Canal Ce que vous payez Qui possède le client
Google Vacation Rentals liens gratuits 0 % (retiré de Search en EEE) Vous
Votre site via Google Hotel Ads / Performance Max Dépenses pub, par clic ou réservation Vous
Airbnb Direct Booking Links (pilote) 6 % ou 10 % commission hôte Airbnb
Airbnb standard 15,5 % commission hôte Airbnb
Booking environ 15 %, plus BKNG Ads si enchère Booking
Vrbo environ 8 % commission, plus Sponsored Listings par nuit réservée si enchère Vrbo
HomeToGo (réservation sur site) 13,5 % de commission (T3 2025) Partagé : vous recevez les infos client mais la réservation se fait sur HomeToGo

Les frais sont issus de données publiques ou d’articles antérieurs ; ils varient selon le marché et le contrat, vérifiez les vôtres.

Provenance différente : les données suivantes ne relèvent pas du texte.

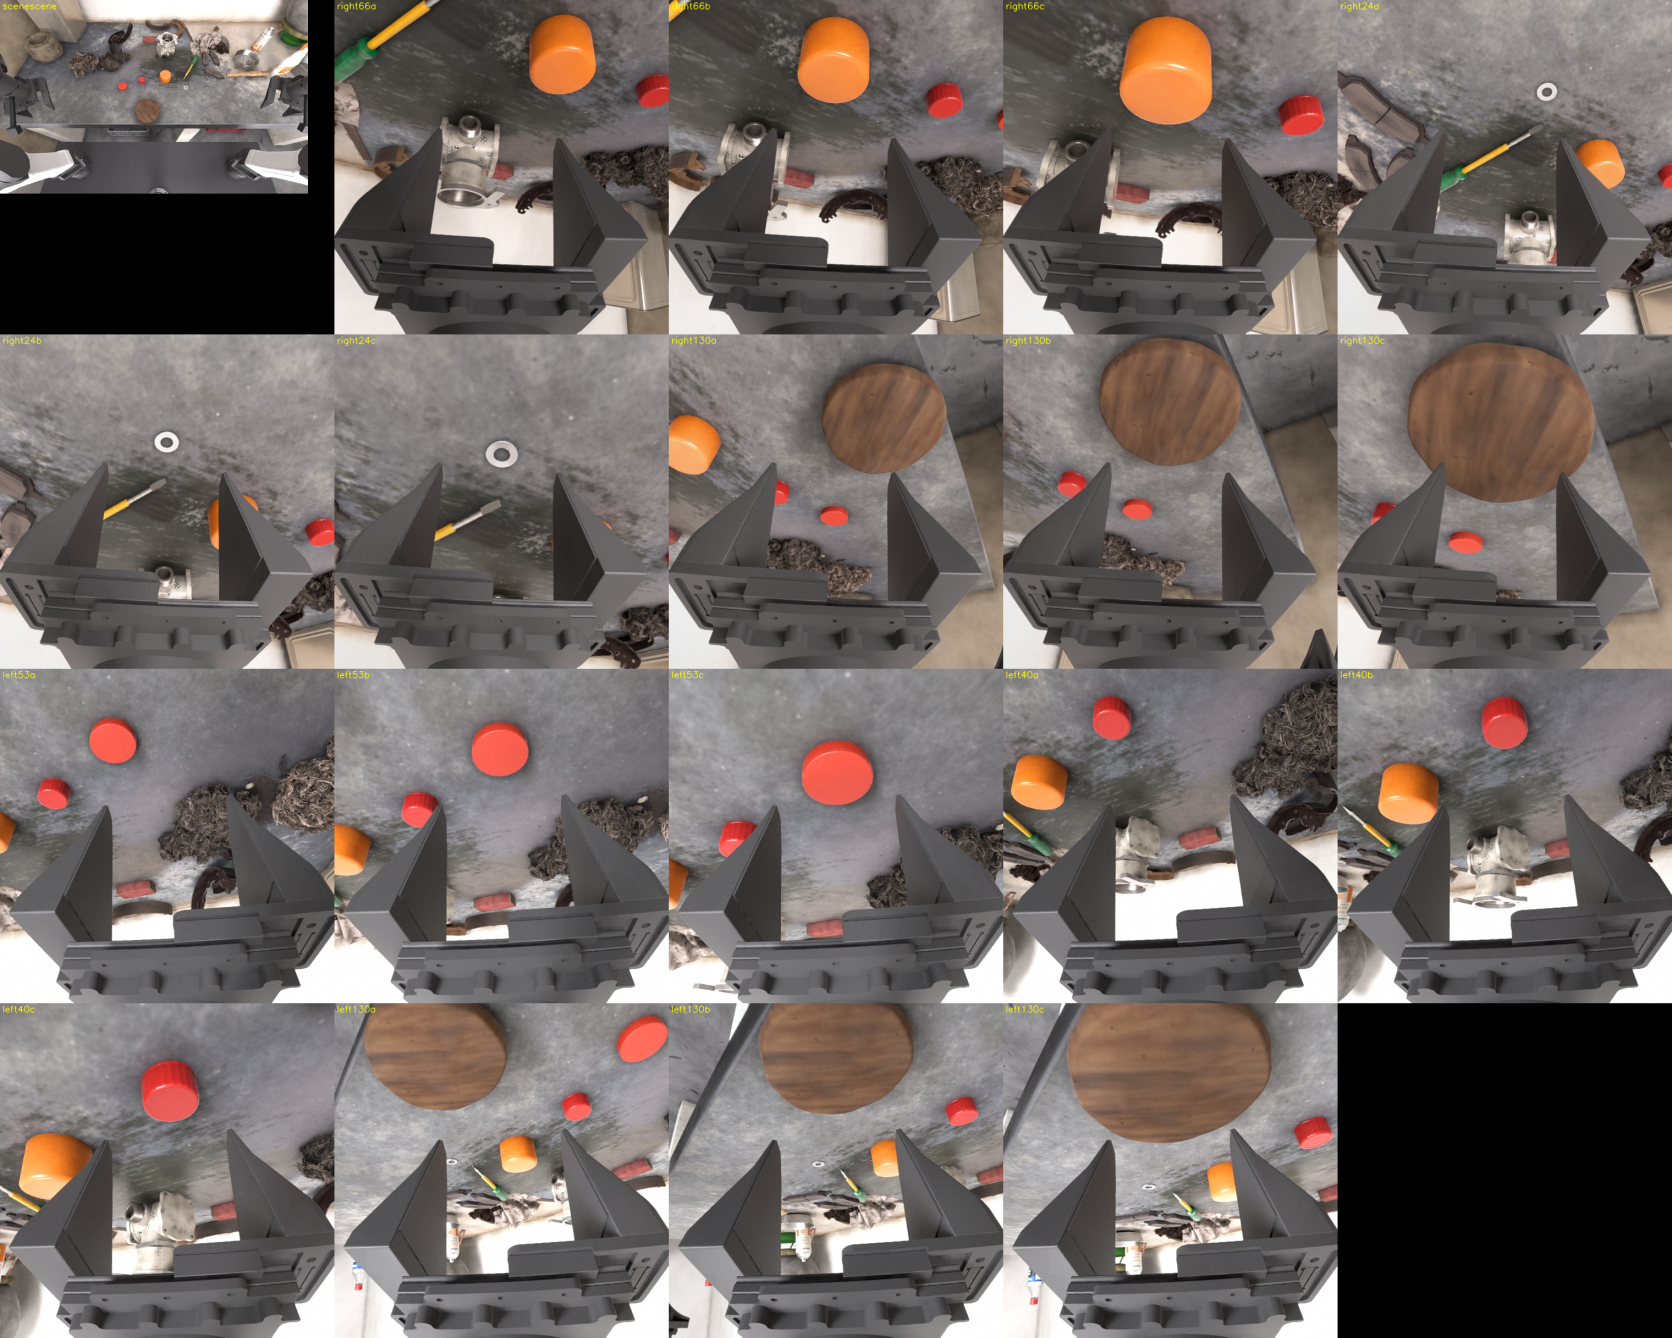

Lisez ce tableau et un point ressort immédiatement : la seule ligne à 0 % vient d’être supprimée pour les Européens, et les deux options « directes » restantes impliquent soit du budget pub, soit que le client reste sur la plateforme d’un tiers.

Voici ce que je ferais :

  1. Séparez vos réservations selon l’origine du client cette semaine. Récupérez les réservations Google de l’an dernier et ventilez-les par pays d’origine. Les clients hors EEE (États-Unis, Royaume-Uni, Suisse) ne sont pas concernés ; ceux dans l’EEE, si. Cette part, pas le titre de l’article, mesure ce que vous perdez.
  2. Gardez votre flux actif. Il continue d’alimenter Maps, google.com/hotels et toutes les recherches hors UE, y compris Britanniques, et Google vous demande explicitement de le maintenir.
  3. Sachez où est partie la visibilité. Le côté payant de Google Hotels est intact en Europe ; les hôtels ont jusqu’au 30 septembre pour envoyer leurs tarifs Hotel Ads et Performance Max. Que ce soit intentionnel ou non, l’achat devient le seul moyen d’apparaître en haut d’une page résultats pour un site direct. À vous de décider si ce canal a du sens.
  4. Surveillez la part d’OTA sur les prochains mois. Si les chiffres Google se confirment, la plupart des clics récupérés iraient sur Booking et Airbnb, pas sur votre site direct. Suivez votre part mois par mois, ne vous fiez pas aux discours du « tout le monde en profite ».
  5. Réévaluez HomeToGo objectivement, indépendamment de la célébration. Son modèle sur site vous remet les données client, contrairement aux liens « directs » Airbnb, et il vient peut-être de gagner en importance du fait de la disparition d’un concurrent gratuit. Voilà une raison de regarder les chiffres de près, dans un sens ou l’autre.

Comme toujours, c’est votre propre mix qui compte. Si les réservations Google directes étaient 2 % de votre activité, vous perdez 2 %. Si elles étaient 10 %, l’impact est significatif, et les défenseurs du DMA ne régleront probablement pas votre problème.